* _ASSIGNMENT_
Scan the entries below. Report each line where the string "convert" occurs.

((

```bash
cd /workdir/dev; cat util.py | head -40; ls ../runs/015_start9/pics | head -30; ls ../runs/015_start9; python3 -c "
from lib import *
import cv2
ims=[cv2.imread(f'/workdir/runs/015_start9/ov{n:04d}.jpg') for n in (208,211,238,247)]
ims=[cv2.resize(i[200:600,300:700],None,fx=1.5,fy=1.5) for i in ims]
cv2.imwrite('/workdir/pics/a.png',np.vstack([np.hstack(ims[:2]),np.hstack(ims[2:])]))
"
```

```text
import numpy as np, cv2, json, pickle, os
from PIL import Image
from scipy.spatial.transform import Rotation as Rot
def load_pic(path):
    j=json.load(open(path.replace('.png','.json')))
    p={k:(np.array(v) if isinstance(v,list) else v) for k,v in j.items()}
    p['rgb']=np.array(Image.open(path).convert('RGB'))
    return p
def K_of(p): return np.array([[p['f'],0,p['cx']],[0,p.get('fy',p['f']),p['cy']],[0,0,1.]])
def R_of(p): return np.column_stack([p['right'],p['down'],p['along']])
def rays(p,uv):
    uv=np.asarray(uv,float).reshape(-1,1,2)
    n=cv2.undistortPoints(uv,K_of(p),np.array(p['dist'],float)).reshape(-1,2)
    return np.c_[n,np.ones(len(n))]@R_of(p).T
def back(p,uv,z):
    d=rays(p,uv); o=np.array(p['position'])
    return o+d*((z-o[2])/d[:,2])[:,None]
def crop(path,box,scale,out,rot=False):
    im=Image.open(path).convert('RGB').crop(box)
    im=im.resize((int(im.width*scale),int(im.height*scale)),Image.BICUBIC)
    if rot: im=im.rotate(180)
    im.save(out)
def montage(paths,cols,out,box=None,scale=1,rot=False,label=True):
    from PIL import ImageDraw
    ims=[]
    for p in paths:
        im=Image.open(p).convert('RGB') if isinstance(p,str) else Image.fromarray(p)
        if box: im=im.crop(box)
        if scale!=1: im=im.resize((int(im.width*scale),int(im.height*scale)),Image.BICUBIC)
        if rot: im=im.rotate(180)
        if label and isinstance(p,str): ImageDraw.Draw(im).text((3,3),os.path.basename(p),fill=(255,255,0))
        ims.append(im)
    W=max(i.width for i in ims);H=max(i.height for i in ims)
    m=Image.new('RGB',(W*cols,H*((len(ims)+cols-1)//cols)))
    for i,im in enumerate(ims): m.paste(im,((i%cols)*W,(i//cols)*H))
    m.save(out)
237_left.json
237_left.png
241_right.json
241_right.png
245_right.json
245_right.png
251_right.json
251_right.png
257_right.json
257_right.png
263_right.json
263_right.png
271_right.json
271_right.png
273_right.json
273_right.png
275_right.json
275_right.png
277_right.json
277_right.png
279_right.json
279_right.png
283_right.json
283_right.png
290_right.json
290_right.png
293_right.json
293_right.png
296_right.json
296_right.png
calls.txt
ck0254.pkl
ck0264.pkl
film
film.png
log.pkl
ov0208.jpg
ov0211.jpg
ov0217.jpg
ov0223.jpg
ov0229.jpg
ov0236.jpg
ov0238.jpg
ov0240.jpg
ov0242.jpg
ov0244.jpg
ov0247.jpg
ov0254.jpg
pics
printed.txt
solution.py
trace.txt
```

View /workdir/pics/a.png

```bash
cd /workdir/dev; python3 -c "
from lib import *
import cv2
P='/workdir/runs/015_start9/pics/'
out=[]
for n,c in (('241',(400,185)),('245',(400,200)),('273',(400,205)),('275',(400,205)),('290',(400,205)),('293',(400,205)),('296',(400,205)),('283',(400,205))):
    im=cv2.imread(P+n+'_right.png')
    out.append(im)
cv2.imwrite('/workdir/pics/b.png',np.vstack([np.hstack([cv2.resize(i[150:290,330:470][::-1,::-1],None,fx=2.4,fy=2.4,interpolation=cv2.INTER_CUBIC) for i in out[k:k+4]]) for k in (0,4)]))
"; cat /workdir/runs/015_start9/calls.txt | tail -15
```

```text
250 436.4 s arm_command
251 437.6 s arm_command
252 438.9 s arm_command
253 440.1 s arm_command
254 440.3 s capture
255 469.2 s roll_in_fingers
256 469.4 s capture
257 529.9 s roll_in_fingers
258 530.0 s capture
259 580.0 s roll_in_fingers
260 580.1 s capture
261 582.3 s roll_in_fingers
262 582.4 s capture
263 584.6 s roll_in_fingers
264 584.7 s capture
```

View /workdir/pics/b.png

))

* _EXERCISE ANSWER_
    p['rgb']=np.array(Image.open(path).convert('RGB'))
    im=Image.open(path).convert('RGB').crop(box)
        im=Image.open(p).convert('RGB') if isinstance(p,str) else Image.fromarray(p)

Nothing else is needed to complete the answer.